The facility managers reached out to their go-to architectural woodworking company, Century Woodworking. They knew—from previous projects we’d done with them—we had the knowledge and experience to provide custom millwork, doors, and windows for historical restoration projects. The facility managers asked us to remove the old door and install a white oak replacement that would have the same gothic arches and leaded glass as the original.
Custom Woodworking Replicates Historical Look and Feel of Gothic Style Door
Gothic arched doors can be difficult to replicate. Creating the refined shape of arches like these requires the expertise of a skilled woodworker. In addition, any disturbance of the original masonry can cause the shape of the arch to shift, which could impact how the door fits into the frame. The property manager wanted to ensure the door would be replaced without any structural damage to the rest of the wall.
To prevent this disturbance, Century Woodworking used hard templates to obtain the exact dimensions of the doorway. Hard templating involves removing the existing door and making a plywood template of the masonry opening. Our field manager created the template onsite and then sent it on to our draftsmen, who were able to duplicate the representation of the gothic arched door in white oak.
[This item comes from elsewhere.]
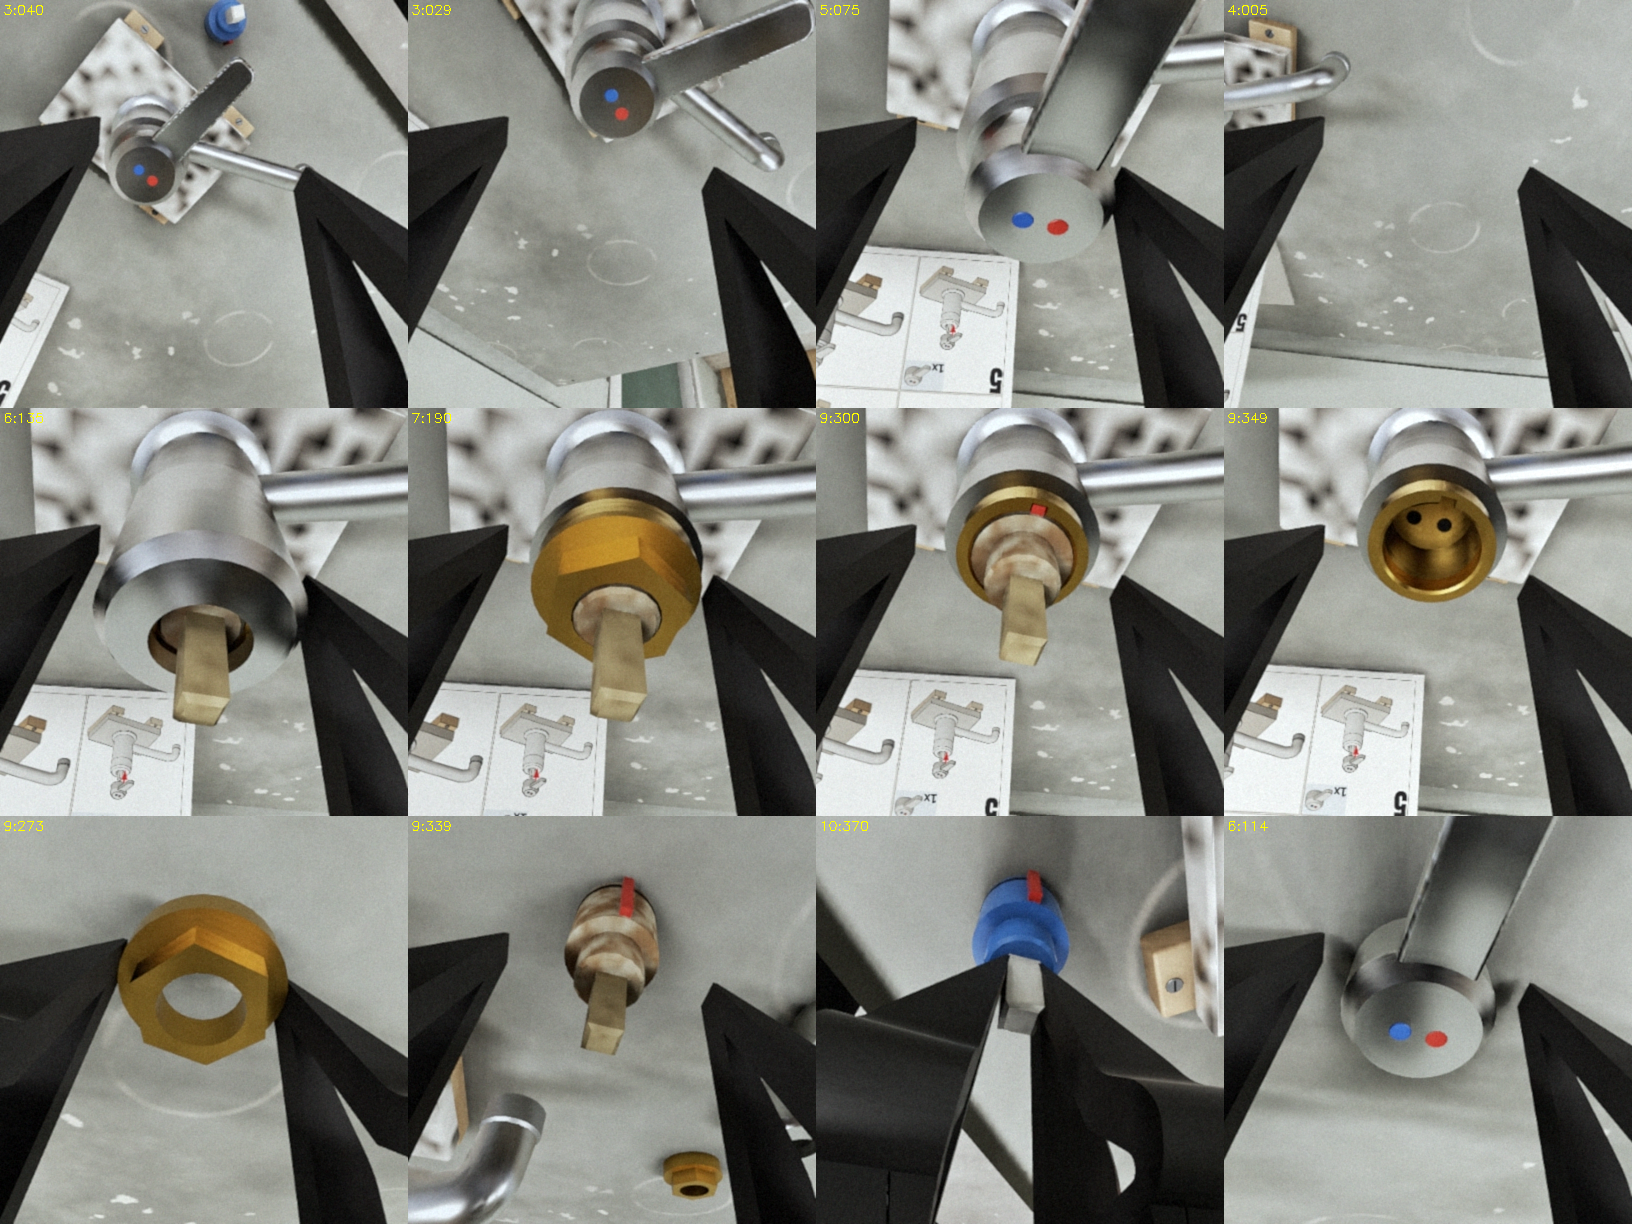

White oak, a hardwood, has incredible wear resistance along with medium crushing and bending strength. We installed leaded glass windows to match the details of the rest of the historical Connecticut university building. Leaded glass is a feature often seen in windows on churches and other classic buildings.
Century Woodworking’s craftsmen expertly fabricated the white oak replacement door with gothic arches and leaded glass to the required specifications. We were then able to install the door without altering or damaging the existing masonry.